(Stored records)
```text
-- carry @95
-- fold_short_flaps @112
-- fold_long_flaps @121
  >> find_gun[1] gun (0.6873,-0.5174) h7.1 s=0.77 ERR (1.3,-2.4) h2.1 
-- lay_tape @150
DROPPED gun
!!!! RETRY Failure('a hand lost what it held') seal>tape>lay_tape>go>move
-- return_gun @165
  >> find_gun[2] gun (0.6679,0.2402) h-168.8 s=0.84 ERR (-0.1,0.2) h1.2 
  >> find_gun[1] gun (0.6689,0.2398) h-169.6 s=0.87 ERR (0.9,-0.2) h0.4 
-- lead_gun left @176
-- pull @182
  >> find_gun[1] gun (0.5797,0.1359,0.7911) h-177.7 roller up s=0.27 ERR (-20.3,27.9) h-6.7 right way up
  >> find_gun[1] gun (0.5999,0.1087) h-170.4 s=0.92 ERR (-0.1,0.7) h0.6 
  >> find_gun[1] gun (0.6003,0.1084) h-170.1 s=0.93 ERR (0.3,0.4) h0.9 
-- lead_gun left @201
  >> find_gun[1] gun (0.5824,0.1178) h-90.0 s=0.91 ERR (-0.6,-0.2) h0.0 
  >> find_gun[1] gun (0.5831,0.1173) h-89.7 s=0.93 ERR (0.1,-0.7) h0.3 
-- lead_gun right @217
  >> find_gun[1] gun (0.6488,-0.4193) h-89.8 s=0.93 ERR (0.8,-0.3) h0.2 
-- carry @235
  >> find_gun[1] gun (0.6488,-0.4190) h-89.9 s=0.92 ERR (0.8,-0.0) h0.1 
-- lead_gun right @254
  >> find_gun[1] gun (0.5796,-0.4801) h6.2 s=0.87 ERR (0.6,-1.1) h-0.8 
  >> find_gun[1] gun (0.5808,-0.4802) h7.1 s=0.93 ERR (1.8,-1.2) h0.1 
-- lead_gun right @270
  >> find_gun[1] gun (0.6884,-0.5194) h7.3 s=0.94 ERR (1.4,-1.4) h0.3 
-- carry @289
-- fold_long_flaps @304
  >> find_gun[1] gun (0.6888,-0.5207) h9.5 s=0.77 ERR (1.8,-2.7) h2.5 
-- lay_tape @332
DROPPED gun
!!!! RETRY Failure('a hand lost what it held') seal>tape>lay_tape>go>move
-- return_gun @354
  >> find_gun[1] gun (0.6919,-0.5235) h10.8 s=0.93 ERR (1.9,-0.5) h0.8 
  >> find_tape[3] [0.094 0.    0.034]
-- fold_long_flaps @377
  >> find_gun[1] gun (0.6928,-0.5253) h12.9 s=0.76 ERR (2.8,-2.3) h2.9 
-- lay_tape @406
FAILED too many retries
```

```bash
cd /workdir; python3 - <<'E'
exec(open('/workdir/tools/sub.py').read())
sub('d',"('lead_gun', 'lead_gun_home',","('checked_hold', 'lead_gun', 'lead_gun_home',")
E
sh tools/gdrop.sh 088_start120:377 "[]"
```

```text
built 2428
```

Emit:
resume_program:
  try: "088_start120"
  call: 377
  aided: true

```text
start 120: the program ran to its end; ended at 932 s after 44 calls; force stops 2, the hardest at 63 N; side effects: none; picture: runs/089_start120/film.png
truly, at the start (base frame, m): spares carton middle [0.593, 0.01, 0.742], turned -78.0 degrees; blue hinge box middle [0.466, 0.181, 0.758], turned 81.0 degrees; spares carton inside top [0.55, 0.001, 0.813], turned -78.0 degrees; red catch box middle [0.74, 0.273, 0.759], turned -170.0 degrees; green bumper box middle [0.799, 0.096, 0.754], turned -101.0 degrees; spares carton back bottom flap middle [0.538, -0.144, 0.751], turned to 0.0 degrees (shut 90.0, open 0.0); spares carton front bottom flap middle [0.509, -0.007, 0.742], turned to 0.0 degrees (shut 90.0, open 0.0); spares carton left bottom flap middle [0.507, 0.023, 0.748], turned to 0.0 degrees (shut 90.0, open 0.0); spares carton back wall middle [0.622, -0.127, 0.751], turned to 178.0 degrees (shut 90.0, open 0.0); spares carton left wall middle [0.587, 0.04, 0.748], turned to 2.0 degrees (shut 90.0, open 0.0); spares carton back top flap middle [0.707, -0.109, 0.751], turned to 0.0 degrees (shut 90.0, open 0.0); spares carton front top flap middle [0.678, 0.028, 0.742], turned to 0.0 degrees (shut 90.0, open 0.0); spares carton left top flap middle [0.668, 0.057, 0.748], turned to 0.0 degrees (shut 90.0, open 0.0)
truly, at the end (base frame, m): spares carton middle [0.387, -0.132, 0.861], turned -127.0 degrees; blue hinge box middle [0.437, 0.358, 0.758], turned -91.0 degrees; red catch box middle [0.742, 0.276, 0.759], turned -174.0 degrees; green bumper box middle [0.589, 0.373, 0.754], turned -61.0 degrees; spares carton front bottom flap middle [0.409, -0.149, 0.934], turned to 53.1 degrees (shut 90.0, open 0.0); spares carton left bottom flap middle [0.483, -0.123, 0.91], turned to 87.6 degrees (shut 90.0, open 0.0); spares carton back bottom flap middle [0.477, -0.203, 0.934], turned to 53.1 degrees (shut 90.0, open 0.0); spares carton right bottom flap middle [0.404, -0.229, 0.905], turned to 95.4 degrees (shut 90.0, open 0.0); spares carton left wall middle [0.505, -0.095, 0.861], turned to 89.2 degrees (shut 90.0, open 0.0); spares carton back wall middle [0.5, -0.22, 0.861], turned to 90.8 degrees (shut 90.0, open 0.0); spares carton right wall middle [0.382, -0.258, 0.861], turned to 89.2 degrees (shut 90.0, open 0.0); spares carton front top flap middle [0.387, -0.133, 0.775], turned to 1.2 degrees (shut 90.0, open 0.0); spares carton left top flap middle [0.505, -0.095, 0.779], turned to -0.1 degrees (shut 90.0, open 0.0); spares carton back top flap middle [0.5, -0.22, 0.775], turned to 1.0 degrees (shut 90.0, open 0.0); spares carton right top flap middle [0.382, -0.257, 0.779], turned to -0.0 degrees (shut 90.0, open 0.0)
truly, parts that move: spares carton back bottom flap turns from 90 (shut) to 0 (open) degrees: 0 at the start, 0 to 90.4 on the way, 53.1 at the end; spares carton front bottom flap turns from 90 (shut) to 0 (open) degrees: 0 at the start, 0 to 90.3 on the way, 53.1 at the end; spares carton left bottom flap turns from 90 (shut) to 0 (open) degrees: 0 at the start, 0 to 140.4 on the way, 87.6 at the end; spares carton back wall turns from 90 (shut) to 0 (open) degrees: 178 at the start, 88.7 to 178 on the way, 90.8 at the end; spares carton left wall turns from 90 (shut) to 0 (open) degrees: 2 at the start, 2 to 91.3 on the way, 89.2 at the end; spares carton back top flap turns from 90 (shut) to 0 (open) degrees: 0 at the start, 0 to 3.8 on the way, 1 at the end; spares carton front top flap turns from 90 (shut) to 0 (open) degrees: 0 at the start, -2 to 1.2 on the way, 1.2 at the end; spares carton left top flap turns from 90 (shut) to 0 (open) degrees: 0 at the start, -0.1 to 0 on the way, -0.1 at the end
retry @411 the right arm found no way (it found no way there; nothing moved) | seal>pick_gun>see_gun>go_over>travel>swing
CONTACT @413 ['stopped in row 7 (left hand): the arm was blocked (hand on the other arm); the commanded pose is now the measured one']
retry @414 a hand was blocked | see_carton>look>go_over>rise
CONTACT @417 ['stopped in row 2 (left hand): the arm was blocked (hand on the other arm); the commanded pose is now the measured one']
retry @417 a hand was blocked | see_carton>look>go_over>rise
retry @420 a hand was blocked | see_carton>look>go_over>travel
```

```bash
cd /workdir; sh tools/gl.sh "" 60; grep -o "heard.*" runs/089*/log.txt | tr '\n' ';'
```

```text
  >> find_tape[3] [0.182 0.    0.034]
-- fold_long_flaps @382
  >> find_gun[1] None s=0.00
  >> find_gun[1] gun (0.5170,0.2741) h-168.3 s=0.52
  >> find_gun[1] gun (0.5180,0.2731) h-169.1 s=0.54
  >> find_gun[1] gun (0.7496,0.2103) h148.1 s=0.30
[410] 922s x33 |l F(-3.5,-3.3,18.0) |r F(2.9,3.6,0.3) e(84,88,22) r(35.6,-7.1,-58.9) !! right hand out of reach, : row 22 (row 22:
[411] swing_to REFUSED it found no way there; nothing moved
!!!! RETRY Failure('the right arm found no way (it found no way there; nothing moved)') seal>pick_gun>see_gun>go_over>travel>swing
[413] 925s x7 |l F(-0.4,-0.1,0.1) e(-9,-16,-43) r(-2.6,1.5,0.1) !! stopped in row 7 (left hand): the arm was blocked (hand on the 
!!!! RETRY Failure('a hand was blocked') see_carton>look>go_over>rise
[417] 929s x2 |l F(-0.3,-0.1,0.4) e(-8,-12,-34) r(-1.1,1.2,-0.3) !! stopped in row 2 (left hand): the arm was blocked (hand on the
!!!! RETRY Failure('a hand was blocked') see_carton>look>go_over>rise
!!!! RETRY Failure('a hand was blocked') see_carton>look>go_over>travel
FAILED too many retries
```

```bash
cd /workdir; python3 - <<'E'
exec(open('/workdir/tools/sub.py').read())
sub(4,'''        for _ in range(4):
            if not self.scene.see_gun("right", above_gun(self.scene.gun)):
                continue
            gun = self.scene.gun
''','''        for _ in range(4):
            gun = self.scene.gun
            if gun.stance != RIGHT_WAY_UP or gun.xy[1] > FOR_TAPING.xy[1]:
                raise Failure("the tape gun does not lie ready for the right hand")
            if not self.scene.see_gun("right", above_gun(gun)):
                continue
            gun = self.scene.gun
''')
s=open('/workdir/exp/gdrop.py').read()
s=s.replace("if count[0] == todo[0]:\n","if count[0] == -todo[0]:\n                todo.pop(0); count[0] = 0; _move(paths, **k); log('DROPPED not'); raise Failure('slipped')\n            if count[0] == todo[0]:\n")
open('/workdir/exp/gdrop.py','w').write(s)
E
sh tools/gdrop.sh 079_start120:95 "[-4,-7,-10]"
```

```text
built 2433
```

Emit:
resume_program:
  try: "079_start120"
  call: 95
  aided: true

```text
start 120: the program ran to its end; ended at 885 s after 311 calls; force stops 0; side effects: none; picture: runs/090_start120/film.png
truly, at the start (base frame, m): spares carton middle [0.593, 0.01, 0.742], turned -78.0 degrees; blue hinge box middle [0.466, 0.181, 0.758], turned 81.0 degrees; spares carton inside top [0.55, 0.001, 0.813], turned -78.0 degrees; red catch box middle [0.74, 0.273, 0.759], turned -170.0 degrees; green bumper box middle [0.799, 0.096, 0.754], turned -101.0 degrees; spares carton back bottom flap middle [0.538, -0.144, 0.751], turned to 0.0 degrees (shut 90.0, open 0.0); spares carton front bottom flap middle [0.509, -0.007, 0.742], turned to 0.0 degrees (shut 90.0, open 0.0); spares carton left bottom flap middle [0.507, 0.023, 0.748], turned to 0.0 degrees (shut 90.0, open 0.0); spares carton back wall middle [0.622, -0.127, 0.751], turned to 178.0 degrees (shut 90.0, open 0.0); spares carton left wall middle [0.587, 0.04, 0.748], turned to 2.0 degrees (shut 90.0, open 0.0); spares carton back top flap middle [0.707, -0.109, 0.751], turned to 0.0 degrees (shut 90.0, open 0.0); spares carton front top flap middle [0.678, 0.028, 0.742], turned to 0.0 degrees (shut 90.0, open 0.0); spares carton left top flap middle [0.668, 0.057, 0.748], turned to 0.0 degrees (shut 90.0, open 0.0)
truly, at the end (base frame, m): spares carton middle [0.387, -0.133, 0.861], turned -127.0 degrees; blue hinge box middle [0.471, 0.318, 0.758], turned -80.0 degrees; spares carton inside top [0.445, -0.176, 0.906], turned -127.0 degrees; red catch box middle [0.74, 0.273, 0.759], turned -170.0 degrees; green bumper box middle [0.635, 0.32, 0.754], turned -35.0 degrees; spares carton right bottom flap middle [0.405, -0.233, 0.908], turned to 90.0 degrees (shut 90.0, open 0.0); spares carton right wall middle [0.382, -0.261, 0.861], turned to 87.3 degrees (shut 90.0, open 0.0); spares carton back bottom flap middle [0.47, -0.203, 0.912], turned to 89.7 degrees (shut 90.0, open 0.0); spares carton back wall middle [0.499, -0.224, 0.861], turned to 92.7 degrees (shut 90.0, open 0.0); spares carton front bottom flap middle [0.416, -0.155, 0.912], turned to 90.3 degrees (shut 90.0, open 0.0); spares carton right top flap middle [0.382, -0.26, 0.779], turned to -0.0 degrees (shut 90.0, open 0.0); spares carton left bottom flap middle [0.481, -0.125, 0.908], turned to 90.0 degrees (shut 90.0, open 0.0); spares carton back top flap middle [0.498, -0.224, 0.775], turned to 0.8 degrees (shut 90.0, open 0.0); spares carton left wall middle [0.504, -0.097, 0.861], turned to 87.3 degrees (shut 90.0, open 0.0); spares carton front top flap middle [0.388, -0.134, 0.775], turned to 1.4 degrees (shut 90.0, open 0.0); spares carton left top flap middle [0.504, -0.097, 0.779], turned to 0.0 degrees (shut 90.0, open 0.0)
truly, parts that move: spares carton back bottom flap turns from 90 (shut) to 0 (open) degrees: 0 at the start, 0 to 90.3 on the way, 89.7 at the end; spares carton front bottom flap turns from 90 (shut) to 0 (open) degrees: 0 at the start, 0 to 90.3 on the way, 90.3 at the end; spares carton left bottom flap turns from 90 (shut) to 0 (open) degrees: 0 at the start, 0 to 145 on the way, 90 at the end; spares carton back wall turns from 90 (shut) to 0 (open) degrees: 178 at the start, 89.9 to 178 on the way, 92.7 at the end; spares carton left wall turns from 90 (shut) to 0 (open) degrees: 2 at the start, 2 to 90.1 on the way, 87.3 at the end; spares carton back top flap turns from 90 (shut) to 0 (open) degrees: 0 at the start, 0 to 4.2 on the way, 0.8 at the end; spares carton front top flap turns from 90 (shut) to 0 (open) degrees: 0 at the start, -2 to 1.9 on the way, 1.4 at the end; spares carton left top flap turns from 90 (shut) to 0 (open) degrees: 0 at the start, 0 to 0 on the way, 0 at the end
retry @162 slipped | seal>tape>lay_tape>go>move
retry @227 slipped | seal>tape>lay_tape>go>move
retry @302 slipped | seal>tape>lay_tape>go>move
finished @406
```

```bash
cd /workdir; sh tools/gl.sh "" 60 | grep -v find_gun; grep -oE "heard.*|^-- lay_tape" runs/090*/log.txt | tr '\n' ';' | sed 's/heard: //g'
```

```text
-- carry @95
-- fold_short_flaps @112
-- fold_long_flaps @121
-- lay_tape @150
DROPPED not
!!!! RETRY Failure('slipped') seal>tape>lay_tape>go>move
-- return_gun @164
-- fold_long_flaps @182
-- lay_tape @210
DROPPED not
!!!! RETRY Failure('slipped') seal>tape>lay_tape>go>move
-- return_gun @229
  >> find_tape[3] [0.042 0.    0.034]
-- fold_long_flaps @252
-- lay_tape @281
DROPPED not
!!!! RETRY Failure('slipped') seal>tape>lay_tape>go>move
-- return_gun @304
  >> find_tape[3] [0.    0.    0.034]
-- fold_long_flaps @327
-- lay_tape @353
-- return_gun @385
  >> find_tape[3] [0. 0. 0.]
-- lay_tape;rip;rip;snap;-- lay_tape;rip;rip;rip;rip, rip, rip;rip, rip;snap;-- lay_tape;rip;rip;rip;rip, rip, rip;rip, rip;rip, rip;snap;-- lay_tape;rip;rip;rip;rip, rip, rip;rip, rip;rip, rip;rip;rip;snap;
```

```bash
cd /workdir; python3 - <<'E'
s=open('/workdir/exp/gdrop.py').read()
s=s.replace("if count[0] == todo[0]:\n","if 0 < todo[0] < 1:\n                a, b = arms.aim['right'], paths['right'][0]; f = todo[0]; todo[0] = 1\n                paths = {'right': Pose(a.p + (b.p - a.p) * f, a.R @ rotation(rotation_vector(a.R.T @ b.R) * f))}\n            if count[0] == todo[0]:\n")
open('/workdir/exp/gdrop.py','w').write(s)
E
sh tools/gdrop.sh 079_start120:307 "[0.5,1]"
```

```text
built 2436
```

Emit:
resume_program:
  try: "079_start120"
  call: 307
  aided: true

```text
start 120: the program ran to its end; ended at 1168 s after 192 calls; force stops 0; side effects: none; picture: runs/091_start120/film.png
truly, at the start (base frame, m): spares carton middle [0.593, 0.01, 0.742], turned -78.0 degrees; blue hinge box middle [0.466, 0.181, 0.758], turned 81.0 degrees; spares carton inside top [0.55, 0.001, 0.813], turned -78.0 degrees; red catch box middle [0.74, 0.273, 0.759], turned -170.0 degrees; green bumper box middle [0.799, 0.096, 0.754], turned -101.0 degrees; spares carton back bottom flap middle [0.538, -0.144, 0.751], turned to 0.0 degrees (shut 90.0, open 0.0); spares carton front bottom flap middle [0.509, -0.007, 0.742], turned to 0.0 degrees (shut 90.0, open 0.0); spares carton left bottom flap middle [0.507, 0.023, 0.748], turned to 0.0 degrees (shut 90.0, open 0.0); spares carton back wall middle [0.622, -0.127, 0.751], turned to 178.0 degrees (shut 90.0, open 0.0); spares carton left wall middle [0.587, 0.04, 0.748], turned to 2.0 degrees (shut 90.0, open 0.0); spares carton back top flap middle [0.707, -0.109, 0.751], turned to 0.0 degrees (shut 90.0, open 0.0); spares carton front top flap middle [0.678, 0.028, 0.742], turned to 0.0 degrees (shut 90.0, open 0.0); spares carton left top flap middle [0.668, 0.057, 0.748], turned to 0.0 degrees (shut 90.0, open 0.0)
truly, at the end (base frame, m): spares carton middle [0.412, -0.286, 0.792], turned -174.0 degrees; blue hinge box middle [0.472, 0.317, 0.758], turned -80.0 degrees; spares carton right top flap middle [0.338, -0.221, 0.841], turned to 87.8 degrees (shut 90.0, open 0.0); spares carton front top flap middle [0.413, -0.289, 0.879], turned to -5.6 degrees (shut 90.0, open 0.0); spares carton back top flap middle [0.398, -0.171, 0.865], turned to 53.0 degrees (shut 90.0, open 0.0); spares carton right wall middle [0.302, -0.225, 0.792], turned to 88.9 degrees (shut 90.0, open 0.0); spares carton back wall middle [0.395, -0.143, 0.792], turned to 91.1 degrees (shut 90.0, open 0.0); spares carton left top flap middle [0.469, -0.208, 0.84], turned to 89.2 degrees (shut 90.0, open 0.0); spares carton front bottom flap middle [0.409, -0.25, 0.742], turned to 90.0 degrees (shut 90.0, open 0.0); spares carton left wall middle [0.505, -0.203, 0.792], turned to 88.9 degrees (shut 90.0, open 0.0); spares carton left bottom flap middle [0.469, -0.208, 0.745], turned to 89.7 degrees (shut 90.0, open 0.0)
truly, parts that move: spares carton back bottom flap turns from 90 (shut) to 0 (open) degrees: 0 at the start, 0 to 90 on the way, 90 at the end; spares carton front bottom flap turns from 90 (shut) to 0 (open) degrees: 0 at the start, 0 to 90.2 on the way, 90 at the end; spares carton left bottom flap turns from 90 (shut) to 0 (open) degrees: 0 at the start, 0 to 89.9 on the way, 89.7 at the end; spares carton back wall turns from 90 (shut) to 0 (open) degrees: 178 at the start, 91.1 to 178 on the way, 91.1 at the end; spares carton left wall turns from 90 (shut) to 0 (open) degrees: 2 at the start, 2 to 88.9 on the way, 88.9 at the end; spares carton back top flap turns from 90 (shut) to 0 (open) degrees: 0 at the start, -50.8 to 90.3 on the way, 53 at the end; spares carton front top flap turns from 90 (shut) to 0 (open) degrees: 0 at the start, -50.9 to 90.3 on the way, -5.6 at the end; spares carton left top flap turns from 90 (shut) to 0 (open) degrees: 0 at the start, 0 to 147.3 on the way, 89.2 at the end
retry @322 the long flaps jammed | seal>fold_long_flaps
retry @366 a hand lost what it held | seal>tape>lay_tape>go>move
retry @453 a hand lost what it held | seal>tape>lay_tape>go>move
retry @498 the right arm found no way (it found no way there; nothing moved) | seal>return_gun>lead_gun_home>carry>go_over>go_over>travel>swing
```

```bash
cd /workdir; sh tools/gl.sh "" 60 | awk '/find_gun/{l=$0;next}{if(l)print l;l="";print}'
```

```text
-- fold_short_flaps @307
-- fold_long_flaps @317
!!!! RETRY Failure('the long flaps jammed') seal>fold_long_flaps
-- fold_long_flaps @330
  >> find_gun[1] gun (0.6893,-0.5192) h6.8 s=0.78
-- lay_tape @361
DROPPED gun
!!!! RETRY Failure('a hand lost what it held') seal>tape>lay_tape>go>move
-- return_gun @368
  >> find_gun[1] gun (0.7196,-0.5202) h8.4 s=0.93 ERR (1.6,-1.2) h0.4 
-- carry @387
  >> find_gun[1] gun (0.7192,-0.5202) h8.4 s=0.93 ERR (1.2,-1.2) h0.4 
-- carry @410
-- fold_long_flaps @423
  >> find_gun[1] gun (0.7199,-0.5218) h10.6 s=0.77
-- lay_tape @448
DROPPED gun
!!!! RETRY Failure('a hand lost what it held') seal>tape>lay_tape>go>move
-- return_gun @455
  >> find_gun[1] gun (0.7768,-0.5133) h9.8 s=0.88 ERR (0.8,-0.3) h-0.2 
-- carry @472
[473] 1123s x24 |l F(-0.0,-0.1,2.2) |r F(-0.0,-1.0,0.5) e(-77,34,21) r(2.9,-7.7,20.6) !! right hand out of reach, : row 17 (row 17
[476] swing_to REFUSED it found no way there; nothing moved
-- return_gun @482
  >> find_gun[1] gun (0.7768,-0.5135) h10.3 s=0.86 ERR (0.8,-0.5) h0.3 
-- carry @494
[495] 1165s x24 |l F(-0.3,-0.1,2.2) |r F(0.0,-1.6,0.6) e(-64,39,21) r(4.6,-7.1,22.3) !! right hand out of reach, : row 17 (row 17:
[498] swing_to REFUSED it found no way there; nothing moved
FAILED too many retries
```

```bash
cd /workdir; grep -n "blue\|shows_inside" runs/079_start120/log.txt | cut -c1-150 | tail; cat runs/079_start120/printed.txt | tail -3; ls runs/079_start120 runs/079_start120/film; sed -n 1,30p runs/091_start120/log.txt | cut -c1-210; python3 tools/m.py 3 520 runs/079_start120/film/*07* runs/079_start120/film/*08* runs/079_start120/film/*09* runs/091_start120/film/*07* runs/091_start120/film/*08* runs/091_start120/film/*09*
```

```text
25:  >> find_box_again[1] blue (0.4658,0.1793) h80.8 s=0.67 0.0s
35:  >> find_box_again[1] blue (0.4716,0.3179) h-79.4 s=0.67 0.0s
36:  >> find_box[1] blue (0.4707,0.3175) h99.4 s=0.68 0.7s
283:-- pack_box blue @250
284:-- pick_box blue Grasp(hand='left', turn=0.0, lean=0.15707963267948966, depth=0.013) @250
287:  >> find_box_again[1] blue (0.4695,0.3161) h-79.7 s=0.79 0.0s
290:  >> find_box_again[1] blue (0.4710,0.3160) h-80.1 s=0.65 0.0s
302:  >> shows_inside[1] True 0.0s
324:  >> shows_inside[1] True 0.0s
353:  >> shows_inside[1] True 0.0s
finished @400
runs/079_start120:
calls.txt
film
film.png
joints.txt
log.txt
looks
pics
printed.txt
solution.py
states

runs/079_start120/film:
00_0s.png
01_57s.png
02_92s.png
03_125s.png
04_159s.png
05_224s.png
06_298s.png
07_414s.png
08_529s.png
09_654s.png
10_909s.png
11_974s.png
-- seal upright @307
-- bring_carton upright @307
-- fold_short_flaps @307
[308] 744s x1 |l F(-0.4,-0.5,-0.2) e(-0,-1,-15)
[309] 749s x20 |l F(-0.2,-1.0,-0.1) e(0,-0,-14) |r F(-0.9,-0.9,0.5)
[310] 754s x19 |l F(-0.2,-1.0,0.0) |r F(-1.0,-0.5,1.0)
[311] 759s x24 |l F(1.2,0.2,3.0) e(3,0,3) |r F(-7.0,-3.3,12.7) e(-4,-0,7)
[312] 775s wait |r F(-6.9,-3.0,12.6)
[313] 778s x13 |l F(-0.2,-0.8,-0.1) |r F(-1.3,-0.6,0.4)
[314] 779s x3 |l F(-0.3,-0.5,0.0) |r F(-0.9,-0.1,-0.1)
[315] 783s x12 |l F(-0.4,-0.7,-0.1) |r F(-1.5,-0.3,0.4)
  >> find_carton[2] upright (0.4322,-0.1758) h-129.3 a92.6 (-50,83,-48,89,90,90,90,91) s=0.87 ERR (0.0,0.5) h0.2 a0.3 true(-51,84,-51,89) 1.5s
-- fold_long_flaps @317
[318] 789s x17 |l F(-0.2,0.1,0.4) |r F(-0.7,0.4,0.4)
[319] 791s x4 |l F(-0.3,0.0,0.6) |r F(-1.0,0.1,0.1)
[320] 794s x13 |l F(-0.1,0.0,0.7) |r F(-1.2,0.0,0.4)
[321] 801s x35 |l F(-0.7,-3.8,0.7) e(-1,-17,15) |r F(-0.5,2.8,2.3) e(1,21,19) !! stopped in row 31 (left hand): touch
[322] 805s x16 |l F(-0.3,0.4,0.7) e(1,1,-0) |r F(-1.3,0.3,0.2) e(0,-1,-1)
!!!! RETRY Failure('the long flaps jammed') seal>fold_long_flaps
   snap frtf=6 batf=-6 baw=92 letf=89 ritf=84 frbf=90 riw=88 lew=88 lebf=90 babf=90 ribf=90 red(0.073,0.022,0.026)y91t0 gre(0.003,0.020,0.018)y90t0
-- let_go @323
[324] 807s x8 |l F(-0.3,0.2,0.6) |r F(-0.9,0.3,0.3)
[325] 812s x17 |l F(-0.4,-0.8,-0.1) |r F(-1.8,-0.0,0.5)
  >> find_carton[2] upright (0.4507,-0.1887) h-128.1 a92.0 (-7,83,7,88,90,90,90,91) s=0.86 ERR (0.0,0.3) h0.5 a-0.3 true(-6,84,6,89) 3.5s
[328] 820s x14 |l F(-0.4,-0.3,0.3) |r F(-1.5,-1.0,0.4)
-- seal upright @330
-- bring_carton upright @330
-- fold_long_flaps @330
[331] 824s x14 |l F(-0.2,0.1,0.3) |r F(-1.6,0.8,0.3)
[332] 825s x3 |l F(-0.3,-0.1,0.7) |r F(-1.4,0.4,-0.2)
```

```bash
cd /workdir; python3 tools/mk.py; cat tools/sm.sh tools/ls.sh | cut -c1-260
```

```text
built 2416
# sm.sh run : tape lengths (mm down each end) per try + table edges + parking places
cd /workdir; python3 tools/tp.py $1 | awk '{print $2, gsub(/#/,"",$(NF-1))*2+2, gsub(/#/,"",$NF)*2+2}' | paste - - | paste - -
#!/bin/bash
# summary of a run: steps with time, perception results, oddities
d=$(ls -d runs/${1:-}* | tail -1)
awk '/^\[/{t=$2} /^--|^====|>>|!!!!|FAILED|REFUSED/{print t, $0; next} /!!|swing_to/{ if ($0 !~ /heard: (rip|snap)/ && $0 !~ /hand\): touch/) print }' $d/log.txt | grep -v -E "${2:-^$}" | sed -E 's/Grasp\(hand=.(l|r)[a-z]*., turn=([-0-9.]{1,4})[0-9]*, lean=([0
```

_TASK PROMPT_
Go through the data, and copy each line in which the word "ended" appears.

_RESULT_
start 120: the program ran to its end; ended at 932 s after 44 calls; force stops 2, the hardest at 63 N; side effects: none; picture: runs/089_start120/film.png
start 120: the program ran to its end; ended at 885 s after 311 calls; force stops 0; side effects: none; picture: runs/090_start120/film.png
start 120: the program ran to its end; ended at 1168 s after 192 calls; force stops 0; side effects: none; picture: runs/091_start120/film.png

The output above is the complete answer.